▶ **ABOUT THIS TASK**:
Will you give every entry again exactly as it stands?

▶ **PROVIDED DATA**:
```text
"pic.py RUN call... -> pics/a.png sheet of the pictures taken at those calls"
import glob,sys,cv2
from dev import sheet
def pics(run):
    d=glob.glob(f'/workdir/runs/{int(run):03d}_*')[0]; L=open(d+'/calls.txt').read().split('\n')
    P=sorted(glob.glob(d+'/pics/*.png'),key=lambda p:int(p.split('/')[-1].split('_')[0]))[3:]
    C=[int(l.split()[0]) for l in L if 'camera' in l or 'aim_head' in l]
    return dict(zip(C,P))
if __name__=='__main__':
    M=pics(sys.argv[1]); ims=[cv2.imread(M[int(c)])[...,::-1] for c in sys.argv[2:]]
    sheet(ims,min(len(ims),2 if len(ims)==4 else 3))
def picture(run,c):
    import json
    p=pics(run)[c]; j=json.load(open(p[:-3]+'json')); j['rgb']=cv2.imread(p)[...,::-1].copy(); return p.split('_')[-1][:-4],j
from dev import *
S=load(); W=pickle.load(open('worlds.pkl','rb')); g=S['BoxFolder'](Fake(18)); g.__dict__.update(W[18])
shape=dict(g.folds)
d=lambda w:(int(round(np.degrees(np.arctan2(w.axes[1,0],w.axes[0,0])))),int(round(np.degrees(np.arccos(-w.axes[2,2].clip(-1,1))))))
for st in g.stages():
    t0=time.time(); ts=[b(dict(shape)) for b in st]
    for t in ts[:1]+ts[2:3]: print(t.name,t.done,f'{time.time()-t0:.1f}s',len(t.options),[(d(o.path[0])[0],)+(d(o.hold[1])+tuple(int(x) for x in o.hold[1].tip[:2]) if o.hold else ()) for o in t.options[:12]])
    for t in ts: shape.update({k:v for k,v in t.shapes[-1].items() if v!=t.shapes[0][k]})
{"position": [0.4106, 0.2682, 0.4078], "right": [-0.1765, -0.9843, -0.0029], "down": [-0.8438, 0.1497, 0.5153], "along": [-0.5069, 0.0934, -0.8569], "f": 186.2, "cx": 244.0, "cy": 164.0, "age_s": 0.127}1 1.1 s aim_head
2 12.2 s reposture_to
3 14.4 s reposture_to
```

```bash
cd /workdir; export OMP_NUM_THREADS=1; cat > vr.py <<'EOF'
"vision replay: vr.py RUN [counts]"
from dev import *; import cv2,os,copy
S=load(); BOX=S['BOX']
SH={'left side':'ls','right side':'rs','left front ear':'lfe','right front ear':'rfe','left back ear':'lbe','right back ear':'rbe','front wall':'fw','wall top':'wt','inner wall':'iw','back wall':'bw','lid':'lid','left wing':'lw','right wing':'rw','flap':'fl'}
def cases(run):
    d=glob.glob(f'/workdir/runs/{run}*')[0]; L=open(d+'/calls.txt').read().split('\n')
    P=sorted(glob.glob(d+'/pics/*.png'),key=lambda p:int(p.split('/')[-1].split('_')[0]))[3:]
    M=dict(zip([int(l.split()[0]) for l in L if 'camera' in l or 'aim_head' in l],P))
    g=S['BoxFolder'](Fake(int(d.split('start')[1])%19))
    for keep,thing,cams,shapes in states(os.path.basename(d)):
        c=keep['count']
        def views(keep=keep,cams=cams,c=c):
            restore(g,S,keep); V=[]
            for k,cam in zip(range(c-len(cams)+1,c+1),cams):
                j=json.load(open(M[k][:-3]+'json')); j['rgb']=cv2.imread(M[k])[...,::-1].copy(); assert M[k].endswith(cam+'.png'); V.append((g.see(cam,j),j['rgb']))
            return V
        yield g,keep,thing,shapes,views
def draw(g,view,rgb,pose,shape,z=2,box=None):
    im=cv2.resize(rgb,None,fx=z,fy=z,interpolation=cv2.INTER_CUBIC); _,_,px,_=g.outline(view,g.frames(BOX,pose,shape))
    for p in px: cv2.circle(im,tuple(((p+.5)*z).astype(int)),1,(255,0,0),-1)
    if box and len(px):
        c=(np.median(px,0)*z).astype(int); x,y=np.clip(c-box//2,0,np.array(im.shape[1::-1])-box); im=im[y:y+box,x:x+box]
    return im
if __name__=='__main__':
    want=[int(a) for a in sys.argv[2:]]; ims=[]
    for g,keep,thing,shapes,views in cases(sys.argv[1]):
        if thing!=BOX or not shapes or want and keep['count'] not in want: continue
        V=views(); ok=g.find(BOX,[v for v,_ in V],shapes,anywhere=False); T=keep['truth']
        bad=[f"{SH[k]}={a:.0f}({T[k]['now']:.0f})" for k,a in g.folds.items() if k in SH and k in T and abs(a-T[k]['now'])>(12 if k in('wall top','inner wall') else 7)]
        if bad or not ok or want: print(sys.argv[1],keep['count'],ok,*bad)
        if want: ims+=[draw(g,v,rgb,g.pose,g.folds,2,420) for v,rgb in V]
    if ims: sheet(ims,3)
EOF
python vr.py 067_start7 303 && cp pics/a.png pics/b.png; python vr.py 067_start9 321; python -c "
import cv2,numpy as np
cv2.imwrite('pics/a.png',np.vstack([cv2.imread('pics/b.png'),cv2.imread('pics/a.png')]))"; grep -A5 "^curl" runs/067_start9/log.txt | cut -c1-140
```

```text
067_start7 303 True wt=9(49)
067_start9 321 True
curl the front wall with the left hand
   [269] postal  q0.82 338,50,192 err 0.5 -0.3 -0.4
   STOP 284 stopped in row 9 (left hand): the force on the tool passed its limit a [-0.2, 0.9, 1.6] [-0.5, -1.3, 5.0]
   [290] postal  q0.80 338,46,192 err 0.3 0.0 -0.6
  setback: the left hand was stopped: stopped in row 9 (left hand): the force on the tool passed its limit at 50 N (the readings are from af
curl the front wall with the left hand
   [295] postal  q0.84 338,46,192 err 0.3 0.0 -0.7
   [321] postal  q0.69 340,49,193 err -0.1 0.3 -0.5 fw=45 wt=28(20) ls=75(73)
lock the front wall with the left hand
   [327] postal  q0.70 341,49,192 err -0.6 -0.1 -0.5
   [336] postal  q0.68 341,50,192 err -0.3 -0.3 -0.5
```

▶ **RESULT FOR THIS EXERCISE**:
```text
"pic.py RUN call... -> pics/a.png sheet of the pictures taken at those calls"
import glob,sys,cv2
from dev import sheet
def pics(run):
    d=glob.glob(f'/workdir/runs/{int(run):03d}_*')[0]; L=open(d+'/calls.txt').read().split('\n')
    P=sorted(glob.glob(d+'/pics/*.png'),key=lambda p:int(p.split('/')[-1].split('_')[0]))[3:]
    C=[int(l.split()[0]) for l in L if 'camera' in l or 'aim_head' in l]
    return dict(zip(C,P))
if __name__=='__main__':
    M=pics(sys.argv[1]); ims=[cv2.imread(M[int(c)])[...,::-1] for c in sys.argv[2:]]
    sheet(ims,min(len(ims),2 if len(ims)==4 else 3))
def picture(run,c):
    import json
    p=pics(run)[c]; j=json.load(open(p[:-3]+'json')); j['rgb']=cv2.imread(p)[...,::-1].copy(); return p.split('_')[-1][:-4],j
from dev import *
S=load(); W=pickle.load(open('worlds.pkl','rb')); g=S['BoxFolder'](Fake(18)); g.__dict__.update(W[18])
shape=dict(g.folds)
d=lambda w:(int(round(np.degrees(np.arctan2(w.axes[1,0],w.axes[0,0])))),int(round(np.degrees(np.arccos(-w.axes[2,2].clip(-1,1))))))
for st in g.stages():
    t0=time.time(); ts=[b(dict(shape)) for b in st]
    for t in ts[:1]+ts[2:3]: print(t.name,t.done,f'{time.time()-t0:.1f}s',len(t.options),[(d(o.path[0])[0],)+(d(o.hold[1])+tuple(int(x) for x in o.hold[1].tip[:2]) if o.hold else ()) for o in t.options[:12]])
    for t in ts: shape.update({k:v for k,v in t.shapes[-1].items() if v!=t.shapes[0][k]})
{"position": [0.4106, 0.2682, 0.4078], "right": [-0.1765, -0.9843, -0.0029], "down": [-0.8438, 0.1497, 0.5153], "along": [-0.5069, 0.0934, -0.8569], "f": 186.2, "cx": 244.0, "cy": 164.0, "age_s": 0.127}1 1.1 s aim_head
2 12.2 s reposture_to
3 14.4 s reposture_to
```

```bash
cd /workdir; export OMP_NUM_THREADS=1; cat > vr.py <<'EOF'
"vision replay: vr.py RUN [counts]"
from dev import *; import cv2,os,copy
S=load(); BOX=S['BOX']
SH={'left side':'ls','right side':'rs','left front ear':'lfe','right front ear':'rfe','left back ear':'lbe','right back ear':'rbe','front wall':'fw','wall top':'wt','inner wall':'iw','back wall':'bw','lid':'lid','left wing':'lw','right wing':'rw','flap':'fl'}
def cases(run):
    d=glob.glob(f'/workdir/runs/{run}*')[0]; L=open(d+'/calls.txt').read().split('\n')
    P=sorted(glob.glob(d+'/pics/*.png'),key=lambda p:int(p.split('/')[-1].split('_')[0]))[3:]
    M=dict(zip([int(l.split()[0]) for l in L if 'camera' in l or 'aim_head' in l],P))
    g=S['BoxFolder'](Fake(int(d.split('start')[1])%19))
    for keep,thing,cams,shapes in states(os.path.basename(d)):
        c=keep['count']
        def views(keep=keep,cams=cams,c=c):
            restore(g,S,keep); V=[]
            for k,cam in zip(range(c-len(cams)+1,c+1),cams):
                j=json.load(open(M[k][:-3]+'json')); j['rgb']=cv2.imread(M[k])[...,::-1].copy(); assert M[k].endswith(cam+'.png'); V.append((g.see(cam,j),j['rgb']))
            return V
        yield g,keep,thing,shapes,views
def draw(g,view,rgb,pose,shape,z=2,box=None):
    im=cv2.resize(rgb,None,fx=z,fy=z,interpolation=cv2.INTER_CUBIC); _,_,px,_=g.outline(view,g.frames(BOX,pose,shape))
    for p in px: cv2.circle(im,tuple(((p+.5)*z).astype(int)),1,(255,0,0),-1)
    if box and len(px):
        c=(np.median(px,0)*z).astype(int); x,y=np.clip(c-box//2,0,np.array(im.shape[1::-1])-box); im=im[y:y+box,x:x+box]
    return im
if __name__=='__main__':
    want=[int(a) for a in sys.argv[2:]]; ims=[]
    for g,keep,thing,shapes,views in cases(sys.argv[1]):
        if thing!=BOX or not shapes or want and keep['count'] not in want: continue
        V=views(); ok=g.find(BOX,[v for v,_ in V],shapes,anywhere=False); T=keep['truth']
        bad=[f"{SH[k]}={a:.0f}({T[k]['now']:.0f})" for k,a in g.folds.items() if k in SH and k in T and abs(a-T[k]['now'])>(12 if k in('wall top','inner wall') else 7)]
        if bad or not ok or want: print(sys.argv[1],keep['count'],ok,*bad)
        if want: ims+=[draw(g,v,rgb,g.pose,g.folds,2,420) for v,rgb in V]
    if ims: sheet(ims,3)
EOF
python vr.py 067_start7 303 && cp pics/a.png pics/b.png; python vr.py 067_start9 321; python -c "
import cv2,numpy as np
cv2.imwrite('pics/a.png',np.vstack([cv2.imread('pics/b.png'),cv2.imread('pics/a.png')]))"; grep -A5 "^curl" runs/067_start9/log.txt | cut -c1-140
```

```text
067_start7 303 True wt=9(49)
067_start9 321 True
curl the front wall with the left hand
   [269] postal  q0.82 338,50,192 err 0.5 -0.3 -0.4
   STOP 284 stopped in row 9 (left hand): the force on the tool passed its limit a [-0.2, 0.9, 1.6] [-0.5, -1.3, 5.0]
   [290] postal  q0.80 338,46,192 err 0.3 0.0 -0.6
  setback: the left hand was stopped: stopped in row 9 (left hand): the force on the tool passed its limit at 50 N (the readings are from af
curl the front wall with the left hand
   [295] postal  q0.84 338,46,192 err 0.3 0.0 -0.7
   [321] postal  q0.69 340,49,193 err -0.1 0.3 -0.5 fw=45 wt=28(20) ls=75(73)
lock the front wall with the left hand
   [327] postal  q0.70 341,49,192 err -0.6 -0.1 -0.5
   [336] postal  q0.68 341,50,192 err -0.3 -0.3 -0.5
```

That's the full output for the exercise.